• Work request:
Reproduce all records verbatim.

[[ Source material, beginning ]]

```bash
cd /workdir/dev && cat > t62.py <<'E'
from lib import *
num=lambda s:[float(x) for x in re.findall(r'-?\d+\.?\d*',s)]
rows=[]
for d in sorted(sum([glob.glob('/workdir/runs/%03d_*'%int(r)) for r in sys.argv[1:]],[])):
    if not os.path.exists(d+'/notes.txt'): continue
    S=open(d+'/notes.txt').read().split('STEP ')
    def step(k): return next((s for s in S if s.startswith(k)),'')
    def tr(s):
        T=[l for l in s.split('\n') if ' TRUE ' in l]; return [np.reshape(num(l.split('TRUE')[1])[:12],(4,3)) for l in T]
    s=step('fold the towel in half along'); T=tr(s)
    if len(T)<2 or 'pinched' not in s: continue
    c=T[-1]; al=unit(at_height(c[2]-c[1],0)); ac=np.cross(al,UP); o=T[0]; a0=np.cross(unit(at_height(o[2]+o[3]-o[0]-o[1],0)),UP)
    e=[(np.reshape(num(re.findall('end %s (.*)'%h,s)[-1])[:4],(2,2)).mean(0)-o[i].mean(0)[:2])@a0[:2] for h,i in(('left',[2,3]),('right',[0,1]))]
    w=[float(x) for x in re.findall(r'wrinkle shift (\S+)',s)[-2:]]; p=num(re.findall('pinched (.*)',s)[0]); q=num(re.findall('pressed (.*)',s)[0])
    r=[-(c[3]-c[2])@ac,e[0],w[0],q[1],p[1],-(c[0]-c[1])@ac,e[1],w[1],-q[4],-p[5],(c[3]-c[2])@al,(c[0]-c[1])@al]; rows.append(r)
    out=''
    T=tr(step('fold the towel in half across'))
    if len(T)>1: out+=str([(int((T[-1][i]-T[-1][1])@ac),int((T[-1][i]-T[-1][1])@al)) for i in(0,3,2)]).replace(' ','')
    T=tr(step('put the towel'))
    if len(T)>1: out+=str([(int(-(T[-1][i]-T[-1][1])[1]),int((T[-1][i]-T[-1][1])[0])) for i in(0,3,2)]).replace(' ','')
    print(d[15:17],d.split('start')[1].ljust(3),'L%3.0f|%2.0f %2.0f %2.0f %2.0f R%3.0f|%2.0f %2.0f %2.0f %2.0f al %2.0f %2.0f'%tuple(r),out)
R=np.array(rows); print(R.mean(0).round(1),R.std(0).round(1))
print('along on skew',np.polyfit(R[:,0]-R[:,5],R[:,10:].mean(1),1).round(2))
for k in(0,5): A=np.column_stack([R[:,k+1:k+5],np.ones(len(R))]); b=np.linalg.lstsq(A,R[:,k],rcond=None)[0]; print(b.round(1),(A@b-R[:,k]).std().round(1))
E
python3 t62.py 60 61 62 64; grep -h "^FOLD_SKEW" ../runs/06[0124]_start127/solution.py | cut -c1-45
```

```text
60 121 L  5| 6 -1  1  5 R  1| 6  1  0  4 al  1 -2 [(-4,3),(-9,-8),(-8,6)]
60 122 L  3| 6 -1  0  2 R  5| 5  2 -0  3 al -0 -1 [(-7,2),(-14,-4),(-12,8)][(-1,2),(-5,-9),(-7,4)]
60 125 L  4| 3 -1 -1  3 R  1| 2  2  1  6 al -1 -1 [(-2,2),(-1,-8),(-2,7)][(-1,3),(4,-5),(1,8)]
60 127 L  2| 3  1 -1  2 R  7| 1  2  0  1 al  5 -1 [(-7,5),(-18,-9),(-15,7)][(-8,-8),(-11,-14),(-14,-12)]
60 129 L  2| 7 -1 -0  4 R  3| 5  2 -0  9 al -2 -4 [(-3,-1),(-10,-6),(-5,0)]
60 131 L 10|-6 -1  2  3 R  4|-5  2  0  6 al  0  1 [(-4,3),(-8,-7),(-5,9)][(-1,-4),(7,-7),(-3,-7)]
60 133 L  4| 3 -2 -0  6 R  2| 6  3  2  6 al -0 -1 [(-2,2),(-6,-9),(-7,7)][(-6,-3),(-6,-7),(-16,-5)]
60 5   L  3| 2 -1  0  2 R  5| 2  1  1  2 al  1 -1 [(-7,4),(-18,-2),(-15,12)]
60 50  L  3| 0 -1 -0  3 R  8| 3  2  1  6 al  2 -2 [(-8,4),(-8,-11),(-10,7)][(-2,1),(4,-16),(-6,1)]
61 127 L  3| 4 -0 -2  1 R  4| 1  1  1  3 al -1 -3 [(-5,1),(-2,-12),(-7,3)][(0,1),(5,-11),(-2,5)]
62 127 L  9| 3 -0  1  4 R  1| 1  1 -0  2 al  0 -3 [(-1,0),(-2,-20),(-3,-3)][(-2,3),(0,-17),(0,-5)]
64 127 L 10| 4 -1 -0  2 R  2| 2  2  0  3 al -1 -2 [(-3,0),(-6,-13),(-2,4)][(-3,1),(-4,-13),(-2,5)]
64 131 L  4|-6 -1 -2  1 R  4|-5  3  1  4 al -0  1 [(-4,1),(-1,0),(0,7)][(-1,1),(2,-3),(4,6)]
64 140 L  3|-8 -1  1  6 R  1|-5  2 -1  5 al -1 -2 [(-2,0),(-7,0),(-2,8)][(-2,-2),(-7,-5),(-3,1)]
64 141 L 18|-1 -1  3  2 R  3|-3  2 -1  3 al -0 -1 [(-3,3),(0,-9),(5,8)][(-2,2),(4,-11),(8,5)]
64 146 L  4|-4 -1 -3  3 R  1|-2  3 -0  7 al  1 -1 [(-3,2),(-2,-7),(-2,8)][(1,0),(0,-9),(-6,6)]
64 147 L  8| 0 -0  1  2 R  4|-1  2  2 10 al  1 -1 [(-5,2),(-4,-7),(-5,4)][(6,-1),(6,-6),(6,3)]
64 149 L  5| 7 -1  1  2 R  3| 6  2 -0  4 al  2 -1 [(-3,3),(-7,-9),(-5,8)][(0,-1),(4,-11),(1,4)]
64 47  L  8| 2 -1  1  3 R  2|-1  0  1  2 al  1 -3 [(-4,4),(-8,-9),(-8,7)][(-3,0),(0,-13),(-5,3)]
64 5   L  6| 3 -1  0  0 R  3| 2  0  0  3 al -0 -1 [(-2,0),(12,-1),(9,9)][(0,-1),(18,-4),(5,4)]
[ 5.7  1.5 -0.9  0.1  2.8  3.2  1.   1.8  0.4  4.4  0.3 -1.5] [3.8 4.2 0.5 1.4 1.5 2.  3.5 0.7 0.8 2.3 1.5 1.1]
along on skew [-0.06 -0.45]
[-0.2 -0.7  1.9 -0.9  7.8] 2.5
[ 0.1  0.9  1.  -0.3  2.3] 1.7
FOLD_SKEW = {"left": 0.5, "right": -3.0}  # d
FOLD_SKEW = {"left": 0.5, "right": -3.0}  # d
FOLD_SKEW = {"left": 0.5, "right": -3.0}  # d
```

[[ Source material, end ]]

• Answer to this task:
```bash
cd /workdir/dev && cat > t62.py <<'E'
from lib import *
num=lambda s:[float(x) for x in re.findall(r'-?\d+\.?\d*',s)]
rows=[]
for d in sorted(sum([glob.glob('/workdir/runs/%03d_*'%int(r)) for r in sys.argv[1:]],[])):
    if not os.path.exists(d+'/notes.txt'): continue
    S=open(d+'/notes.txt').read().split('STEP ')
    def step(k): return next((s for s in S if s.startswith(k)),'')
    def tr(s):
        T=[l for l in s.split('\n') if ' TRUE ' in l]; return [np.reshape(num(l.split('TRUE')[1])[:12],(4,3)) for l in T]
    s=step('fold the towel in half along'); T=tr(s)
    if len(T)<2 or 'pinched' not in s: continue
    c=T[-1]; al=unit(at_height(c[2]-c[1],0)); ac=np.cross(al,UP); o=T[0]; a0=np.cross(unit(at_height(o[2]+o[3]-o[0]-o[1],0)),UP)
    e=[(np.reshape(num(re.findall('end %s (.*)'%h,s)[-1])[:4],(2,2)).mean(0)-o[i].mean(0)[:2])@a0[:2] for h,i in(('left',[2,3]),('right',[0,1]))]
    w=[float(x) for x in re.findall(r'wrinkle shift (\S+)',s)[-2:]]; p=num(re.findall('pinched (.*)',s)[0]); q=num(re.findall('pressed (.*)',s)[0])
    r=[-(c[3]-c[2])@ac,e[0],w[0],q[1],p[1],-(c[0]-c[1])@ac,e[1],w[1],-q[4],-p[5],(c[3]-c[2])@al,(c[0]-c[1])@al]; rows.append(r)
    out=''
    T=tr(step('fold the towel in half across'))
    if len(T)>1: out+=str([(int((T[-1][i]-T[-1][1])@ac),int((T[-1][i]-T[-1][1])@al)) for i in(0,3,2)]).replace(' ','')
    T=tr(step('put the towel'))
    if len(T)>1: out+=str([(int(-(T[-1][i]-T[-1][1])[1]),int((T[-1][i]-T[-1][1])[0])) for i in(0,3,2)]).replace(' ','')
    print(d[15:17],d.split('start')[1].ljust(3),'L%3.0f|%2.0f %2.0f %2.0f %2.0f R%3.0f|%2.0f %2.0f %2.0f %2.0f al %2.0f %2.0f'%tuple(r),out)
R=np.array(rows); print(R.mean(0).round(1),R.std(0).round(1))
print('along on skew',np.polyfit(R[:,0]-R[:,5],R[:,10:].mean(1),1).round(2))
for k in(0,5): A=np.column_stack([R[:,k+1:k+5],np.ones(len(R))]); b=np.linalg.lstsq(A,R[:,k],rcond=None)[0]; print(b.round(1),(A@b-R[:,k]).std().round(1))
E
python3 t62.py 60 61 62 64; grep -h "^FOLD_SKEW" ../runs/06[0124]_start127/solution.py | cut -c1-45
```

```text
60 121 L  5| 6 -1  1  5 R  1| 6  1  0  4 al  1 -2 [(-4,3),(-9,-8),(-8,6)]
60 122 L  3| 6 -1  0  2 R  5| 5  2 -0  3 al -0 -1 [(-7,2),(-14,-4),(-12,8)][(-1,2),(-5,-9),(-7,4)]
60 125 L  4| 3 -1 -1  3 R  1| 2  2  1  6 al -1 -1 [(-2,2),(-1,-8),(-2,7)][(-1,3),(4,-5),(1,8)]
60 127 L  2| 3  1 -1  2 R  7| 1  2  0  1 al  5 -1 [(-7,5),(-18,-9),(-15,7)][(-8,-8),(-11,-14),(-14,-12)]
60 129 L  2| 7 -1 -0  4 R  3| 5  2 -0  9 al -2 -4 [(-3,-1),(-10,-6),(-5,0)]
60 131 L 10|-6 -1  2  3 R  4|-5  2  0  6 al  0  1 [(-4,3),(-8,-7),(-5,9)][(-1,-4),(7,-7),(-3,-7)]
60 133 L  4| 3 -2 -0  6 R  2| 6  3  2  6 al -0 -1 [(-2,2),(-6,-9),(-7,7)][(-6,-3),(-6,-7),(-16,-5)]
60 5   L  3| 2 -1  0  2 R  5| 2  1  1  2 al  1 -1 [(-7,4),(-18,-2),(-15,12)]
60 50  L  3| 0 -1 -0  3 R  8| 3  2  1  6 al  2 -2 [(-8,4),(-8,-11),(-10,7)][(-2,1),(4,-16),(-6,1)]
61 127 L  3| 4 -0 -2  1 R  4| 1  1  1  3 al -1 -3 [(-5,1),(-2,-12),(-7,3)][(0,1),(5,-11),(-2,5)]
62 127 L  9| 3 -0  1  4 R  1| 1  1 -0  2 al  0 -3 [(-1,0),(-2,-20),(-3,-3)][(-2,3),(0,-17),(0,-5)]
64 127 L 10| 4 -1 -0  2 R  2| 2  2  0  3 al -1 -2 [(-3,0),(-6,-13),(-2,4)][(-3,1),(-4,-13),(-2,5)]
64 131 L  4|-6 -1 -2  1 R  4|-5  3  1  4 al -0  1 [(-4,1),(-1,0),(0,7)][(-1,1),(2,-3),(4,6)]
64 140 L  3|-8 -1  1  6 R  1|-5  2 -1  5 al -1 -2 [(-2,0),(-7,0),(-2,8)][(-2,-2),(-7,-5),(-3,1)]
64 141 L 18|-1 -1  3  2 R  3|-3  2 -1  3 al -0 -1 [(-3,3),(0,-9),(5,8)][(-2,2),(4,-11),(8,5)]
64 146 L  4|-4 -1 -3  3 R  1|-2  3 -0  7 al  1 -1 [(-3,2),(-2,-7),(-2,8)][(1,0),(0,-9),(-6,6)]
64 147 L  8| 0 -0  1  2 R  4|-1  2  2 10 al  1 -1 [(-5,2),(-4,-7),(-5,4)][(6,-1),(6,-6),(6,3)]
64 149 L  5| 7 -1  1  2 R  3| 6  2 -0  4 al  2 -1 [(-3,3),(-7,-9),(-5,8)][(0,-1),(4,-11),(1,4)]
64 47  L  8| 2 -1  1  3 R  2|-1  0  1  2 al  1 -3 [(-4,4),(-8,-9),(-8,7)][(-3,0),(0,-13),(-5,3)]
64 5   L  6| 3 -1  0  0 R  3| 2  0  0  3 al -0 -1 [(-2,0),(12,-1),(9,9)][(0,-1),(18,-4),(5,4)]
[ 5.7  1.5 -0.9  0.1  2.8  3.2  1.   1.8  0.4  4.4  0.3 -1.5] [3.8 4.2 0.5 1.4 1.5 2.  3.5 0.7 0.8 2.3 1.5 1.1]
along on skew [-0.06 -0.45]
[-0.2 -0.7  1.9 -0.9  7.8] 2.5
[ 0.1  0.9  1.  -0.3  2.3] 1.7
FOLD_SKEW = {"left": 0.5, "right": -3.0}  # d
FOLD_SKEW = {"left": 0.5, "right": -3.0}  # d
FOLD_SKEW = {"left": 0.5, "right": -3.0}  # d
```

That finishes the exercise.